2 thoughts on “All This and I Paint

  1. Aww. Mrs. Wigglebottom is cute! Even in a painting.

    As for the other bit, I think the argumentation for “best for children” takes us straight into Anselm vs. Guanlio territory (with a dash of Pascal’s Wager thrown in for good measure). The people you’re trying to argue with will just sit there and argue definitions of “ideal” until you give up and go home.

    The sentiment, as offered, is definitionally true (as I’d argue Anselm’s argument is), but functionally pretty useless – its truth (as much truth as there is in it) is tautological. Of course it’s ideal for kids to have the best possible people in their lives. Of course it’s ideal for the family to be loving. It’s the best because it’s the best (definitionally), not because of any sort of specific necessity.

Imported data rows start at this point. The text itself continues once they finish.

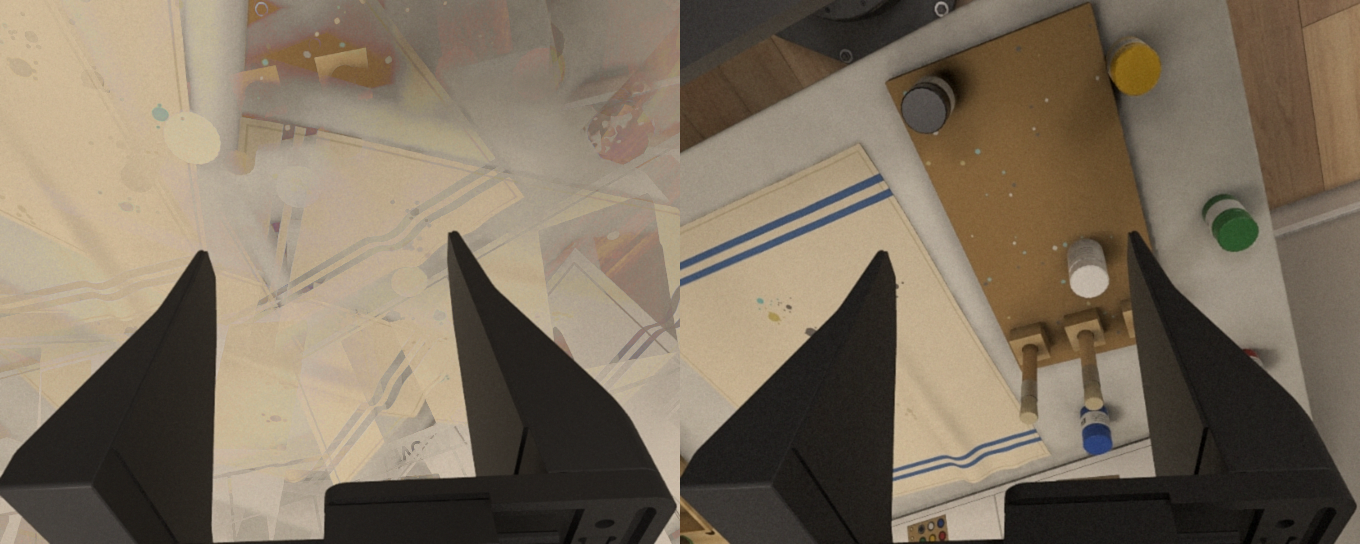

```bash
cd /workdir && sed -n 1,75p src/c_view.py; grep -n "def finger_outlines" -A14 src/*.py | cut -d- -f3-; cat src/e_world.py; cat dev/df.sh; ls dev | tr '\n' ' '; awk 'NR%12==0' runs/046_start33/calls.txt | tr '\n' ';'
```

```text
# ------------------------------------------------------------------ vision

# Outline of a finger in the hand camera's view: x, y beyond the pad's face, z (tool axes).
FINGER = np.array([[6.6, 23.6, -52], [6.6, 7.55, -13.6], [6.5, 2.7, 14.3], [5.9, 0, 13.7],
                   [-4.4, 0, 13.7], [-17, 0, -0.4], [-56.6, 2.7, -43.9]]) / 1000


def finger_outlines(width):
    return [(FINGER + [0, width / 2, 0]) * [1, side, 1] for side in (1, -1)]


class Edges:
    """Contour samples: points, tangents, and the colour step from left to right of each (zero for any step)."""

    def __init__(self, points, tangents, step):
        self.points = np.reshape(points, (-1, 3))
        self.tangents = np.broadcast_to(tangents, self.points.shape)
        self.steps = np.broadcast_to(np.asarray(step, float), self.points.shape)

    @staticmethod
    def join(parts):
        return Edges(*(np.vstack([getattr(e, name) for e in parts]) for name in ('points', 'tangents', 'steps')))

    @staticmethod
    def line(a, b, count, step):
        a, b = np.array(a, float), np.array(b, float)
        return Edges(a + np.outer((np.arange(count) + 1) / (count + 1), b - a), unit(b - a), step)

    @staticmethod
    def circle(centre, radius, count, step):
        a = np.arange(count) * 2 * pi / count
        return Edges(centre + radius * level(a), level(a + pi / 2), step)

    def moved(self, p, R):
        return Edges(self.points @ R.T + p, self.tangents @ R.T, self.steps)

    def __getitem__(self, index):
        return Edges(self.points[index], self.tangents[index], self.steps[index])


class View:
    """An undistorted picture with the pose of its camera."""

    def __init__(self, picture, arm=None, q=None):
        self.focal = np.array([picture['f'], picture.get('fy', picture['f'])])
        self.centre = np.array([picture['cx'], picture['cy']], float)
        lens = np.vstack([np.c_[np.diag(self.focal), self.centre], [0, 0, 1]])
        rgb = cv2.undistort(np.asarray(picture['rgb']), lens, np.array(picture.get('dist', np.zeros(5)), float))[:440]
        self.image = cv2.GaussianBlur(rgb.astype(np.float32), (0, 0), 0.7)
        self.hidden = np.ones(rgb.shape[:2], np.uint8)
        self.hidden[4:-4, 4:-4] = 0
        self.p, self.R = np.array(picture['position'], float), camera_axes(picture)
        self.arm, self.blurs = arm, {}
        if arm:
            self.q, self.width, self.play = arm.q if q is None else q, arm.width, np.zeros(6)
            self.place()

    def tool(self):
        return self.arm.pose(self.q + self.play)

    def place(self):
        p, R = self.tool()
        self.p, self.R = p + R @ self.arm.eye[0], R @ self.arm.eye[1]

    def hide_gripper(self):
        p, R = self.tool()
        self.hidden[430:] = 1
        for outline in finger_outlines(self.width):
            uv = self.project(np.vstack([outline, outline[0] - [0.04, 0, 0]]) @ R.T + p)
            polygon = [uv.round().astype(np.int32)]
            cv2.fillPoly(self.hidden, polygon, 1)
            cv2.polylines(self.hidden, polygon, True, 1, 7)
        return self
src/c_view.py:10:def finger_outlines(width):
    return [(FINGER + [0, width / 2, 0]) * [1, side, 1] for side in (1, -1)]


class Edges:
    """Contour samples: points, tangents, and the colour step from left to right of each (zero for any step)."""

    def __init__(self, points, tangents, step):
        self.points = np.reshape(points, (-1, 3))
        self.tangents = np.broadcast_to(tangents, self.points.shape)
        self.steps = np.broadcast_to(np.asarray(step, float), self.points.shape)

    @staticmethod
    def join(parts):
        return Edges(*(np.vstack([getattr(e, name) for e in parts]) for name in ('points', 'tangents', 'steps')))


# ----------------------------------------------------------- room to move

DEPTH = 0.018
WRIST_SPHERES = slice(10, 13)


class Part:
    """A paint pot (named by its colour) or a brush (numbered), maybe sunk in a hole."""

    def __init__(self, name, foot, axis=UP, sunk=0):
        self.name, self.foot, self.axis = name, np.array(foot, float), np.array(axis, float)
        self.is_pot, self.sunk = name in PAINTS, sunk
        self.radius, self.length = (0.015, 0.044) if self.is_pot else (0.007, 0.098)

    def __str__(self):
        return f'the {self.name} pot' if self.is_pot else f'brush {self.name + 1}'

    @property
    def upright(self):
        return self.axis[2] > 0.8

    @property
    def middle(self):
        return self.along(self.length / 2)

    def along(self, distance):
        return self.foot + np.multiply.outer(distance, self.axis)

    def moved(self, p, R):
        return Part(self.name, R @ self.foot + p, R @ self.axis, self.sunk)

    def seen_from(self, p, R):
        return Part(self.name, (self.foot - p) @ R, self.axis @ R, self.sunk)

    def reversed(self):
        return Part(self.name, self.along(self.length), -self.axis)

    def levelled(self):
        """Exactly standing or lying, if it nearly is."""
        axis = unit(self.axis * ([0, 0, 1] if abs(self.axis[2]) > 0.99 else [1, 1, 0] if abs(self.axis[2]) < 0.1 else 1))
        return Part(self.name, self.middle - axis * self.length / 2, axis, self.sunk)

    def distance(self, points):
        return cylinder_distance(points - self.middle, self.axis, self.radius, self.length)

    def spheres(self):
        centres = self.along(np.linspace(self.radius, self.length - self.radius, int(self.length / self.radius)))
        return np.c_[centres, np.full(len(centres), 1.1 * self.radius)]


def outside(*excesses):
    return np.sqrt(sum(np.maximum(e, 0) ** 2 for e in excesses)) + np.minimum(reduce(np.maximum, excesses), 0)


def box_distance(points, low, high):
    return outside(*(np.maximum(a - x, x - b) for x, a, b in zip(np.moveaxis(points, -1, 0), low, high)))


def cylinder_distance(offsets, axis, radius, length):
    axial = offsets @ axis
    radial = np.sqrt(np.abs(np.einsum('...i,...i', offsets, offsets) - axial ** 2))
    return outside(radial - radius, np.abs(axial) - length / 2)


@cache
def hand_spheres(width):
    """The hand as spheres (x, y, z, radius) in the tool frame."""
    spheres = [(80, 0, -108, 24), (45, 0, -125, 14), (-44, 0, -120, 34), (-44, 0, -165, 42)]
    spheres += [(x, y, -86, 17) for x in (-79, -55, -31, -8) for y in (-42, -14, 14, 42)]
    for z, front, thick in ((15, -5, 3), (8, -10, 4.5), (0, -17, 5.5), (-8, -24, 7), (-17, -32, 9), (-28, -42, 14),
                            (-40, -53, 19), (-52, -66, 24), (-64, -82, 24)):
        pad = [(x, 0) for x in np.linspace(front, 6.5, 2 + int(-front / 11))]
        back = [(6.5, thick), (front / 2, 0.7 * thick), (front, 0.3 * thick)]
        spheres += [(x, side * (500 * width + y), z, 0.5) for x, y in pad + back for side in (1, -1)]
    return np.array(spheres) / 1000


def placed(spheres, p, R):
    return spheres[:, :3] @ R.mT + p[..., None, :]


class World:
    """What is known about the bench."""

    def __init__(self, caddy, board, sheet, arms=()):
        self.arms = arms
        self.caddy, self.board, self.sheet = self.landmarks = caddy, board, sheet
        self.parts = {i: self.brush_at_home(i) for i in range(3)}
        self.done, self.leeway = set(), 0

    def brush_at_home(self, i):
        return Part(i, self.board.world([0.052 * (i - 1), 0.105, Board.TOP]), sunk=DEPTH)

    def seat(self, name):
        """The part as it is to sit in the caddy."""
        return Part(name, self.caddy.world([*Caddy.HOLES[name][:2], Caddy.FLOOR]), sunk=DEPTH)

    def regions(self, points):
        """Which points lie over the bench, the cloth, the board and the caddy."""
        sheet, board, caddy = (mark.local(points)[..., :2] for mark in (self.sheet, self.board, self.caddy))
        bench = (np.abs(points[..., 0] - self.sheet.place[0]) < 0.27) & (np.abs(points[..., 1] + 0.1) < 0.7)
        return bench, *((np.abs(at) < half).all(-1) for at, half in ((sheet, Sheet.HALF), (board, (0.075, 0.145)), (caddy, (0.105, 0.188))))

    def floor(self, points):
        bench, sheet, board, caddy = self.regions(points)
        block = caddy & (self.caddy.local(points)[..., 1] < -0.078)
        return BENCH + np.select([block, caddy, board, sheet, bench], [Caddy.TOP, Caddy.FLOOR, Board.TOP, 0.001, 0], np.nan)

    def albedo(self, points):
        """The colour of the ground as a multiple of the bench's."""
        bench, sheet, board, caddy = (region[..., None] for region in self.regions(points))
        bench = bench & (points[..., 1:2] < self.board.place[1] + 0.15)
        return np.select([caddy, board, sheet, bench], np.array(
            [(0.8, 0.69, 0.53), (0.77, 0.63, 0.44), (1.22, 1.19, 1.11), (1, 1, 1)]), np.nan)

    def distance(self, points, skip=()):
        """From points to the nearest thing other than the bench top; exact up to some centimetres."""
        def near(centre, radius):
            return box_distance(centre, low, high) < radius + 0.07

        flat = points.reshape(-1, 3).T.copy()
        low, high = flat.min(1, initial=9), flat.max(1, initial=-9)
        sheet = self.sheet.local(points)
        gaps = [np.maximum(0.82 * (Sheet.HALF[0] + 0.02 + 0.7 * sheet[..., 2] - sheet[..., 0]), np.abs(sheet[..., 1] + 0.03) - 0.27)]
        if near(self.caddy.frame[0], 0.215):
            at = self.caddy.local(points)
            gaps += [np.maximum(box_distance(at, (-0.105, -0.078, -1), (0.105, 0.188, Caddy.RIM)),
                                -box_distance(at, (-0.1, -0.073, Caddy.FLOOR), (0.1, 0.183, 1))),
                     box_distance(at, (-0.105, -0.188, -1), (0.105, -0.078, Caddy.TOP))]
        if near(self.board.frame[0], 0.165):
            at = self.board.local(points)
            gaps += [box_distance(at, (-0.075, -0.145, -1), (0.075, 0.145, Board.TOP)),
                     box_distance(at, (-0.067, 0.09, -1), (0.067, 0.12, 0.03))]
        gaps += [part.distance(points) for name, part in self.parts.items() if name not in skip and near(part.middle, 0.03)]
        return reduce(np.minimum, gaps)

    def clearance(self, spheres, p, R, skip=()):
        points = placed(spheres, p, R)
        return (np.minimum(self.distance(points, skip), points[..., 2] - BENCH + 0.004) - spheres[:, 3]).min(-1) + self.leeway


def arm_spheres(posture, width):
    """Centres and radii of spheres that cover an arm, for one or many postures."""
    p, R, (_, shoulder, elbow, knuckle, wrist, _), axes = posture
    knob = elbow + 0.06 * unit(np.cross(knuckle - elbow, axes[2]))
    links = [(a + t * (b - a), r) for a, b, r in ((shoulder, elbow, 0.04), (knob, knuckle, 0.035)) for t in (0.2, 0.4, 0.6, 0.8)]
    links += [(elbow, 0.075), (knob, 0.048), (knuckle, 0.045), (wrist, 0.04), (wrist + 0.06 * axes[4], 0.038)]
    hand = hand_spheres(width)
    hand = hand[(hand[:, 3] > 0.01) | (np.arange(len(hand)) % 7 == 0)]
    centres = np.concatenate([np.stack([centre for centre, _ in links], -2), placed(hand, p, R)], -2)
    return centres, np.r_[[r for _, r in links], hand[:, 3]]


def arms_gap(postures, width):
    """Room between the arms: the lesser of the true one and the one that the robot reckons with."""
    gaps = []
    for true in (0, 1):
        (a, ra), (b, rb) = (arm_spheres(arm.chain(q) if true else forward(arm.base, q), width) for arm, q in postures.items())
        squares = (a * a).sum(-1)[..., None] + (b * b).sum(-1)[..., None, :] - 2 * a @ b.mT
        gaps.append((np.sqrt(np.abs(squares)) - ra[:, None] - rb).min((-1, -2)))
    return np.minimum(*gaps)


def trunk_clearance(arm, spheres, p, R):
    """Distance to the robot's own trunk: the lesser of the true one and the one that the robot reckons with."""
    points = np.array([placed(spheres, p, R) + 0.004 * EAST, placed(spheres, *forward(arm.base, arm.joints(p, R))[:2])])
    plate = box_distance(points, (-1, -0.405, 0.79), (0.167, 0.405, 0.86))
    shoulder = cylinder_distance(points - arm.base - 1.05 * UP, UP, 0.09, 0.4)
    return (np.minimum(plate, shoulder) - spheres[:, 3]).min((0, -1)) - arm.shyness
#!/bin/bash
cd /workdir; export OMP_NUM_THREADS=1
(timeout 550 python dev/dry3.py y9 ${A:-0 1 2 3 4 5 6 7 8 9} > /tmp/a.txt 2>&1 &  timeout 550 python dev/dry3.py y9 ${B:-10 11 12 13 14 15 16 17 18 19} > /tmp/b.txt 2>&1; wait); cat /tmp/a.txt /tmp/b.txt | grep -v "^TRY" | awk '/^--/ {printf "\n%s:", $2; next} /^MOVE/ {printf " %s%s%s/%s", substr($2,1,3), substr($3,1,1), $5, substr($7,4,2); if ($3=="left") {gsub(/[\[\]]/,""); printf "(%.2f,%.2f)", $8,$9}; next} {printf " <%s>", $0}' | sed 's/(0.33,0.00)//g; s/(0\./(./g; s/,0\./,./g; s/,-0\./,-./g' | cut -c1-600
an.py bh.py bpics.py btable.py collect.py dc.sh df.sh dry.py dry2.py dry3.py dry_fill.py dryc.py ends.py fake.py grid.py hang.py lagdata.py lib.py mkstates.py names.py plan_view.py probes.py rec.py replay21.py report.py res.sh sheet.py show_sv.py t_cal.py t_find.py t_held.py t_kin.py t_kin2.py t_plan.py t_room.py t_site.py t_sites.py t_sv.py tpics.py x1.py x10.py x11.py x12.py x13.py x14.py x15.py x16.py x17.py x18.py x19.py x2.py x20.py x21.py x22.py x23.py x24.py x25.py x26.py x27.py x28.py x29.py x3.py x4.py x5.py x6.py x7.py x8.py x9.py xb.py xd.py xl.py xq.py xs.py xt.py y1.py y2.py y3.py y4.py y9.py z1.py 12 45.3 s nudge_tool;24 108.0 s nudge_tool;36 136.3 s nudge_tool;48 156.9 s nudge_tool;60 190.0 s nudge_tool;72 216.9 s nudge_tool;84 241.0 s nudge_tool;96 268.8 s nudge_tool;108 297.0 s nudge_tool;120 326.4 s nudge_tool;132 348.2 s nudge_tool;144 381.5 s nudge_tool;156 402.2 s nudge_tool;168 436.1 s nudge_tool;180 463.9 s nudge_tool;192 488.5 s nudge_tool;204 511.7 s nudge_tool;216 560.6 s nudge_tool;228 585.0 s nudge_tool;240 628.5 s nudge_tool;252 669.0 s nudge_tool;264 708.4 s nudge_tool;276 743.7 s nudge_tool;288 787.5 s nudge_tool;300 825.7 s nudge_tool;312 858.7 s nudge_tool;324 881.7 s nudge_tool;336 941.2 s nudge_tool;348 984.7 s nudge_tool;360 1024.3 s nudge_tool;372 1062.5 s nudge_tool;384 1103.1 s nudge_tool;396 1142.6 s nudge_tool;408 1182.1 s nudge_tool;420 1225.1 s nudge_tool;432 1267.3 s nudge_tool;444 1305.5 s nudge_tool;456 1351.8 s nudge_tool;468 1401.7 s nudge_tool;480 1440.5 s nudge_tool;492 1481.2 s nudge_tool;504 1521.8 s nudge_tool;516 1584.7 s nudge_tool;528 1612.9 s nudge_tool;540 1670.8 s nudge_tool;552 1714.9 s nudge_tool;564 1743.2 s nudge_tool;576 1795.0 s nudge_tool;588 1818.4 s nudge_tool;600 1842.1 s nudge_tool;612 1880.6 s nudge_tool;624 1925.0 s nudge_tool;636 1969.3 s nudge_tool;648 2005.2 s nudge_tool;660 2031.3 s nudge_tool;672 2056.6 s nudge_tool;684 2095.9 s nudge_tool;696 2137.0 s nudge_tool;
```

    My instinct to challenge it is to wonder about the constraints. If two loving adults are good, why not three? Four? A village? There are practical answers, of course… two people is a number that’s relatively easy for our legal system to handle, the two people aren’t just two people (there are family members and friends and teachers, oh my!), just the two people who happen to be highest on the responsibility list and allowed to sleep with each other. And so on and so forth. But a) the first argument isn’t set up to deal with practical issues, and b) if it were really better, we’d want to change our systems to accomodate it, wouldn’t we? Isn’t it funny how “what’s best” and “what our systems are set up to handle” tend to coincide, even when we have evidence that shows this isn’t a necessary relationship?

    (I’m also inclined to point out that the abstract ideal and the actual “best” option don’t always resemble each other too much. I’d much rather have something unusual that works than something that looks good on paper but doesn’t pan out in reality. And this stuff doesn’t add up numerically. A child loved wholeheartedly is loved wholeheartedly no matter how many people are loving hir. A support system that works works, no matter who makes it up or how complex it is.)

    My instinct to clarify the statement, however (since I don’t think it’s wrong, exactly, just overly narrow) is to focus on the important bits. “Ideally, kids are raised by adults who love them, in environments that are stable and which have lots of support available for all involved.” For most people, due in no small part to the way our laws and systems are set up, that means a pair of loving adults in an officially sanctioned sexual relationship (and with the stability and legal ties that imparts/implies) raising children who are in some way related to them (through blood or legal ties) in a context supported by their family and friends. Hence your stable nuclear family with an extended support system. But it doesn’t have to be that way, and if and when it works, it doesn’t matter how you got to that point or what went into it… the point is that the conditions of love, stability, and support are met.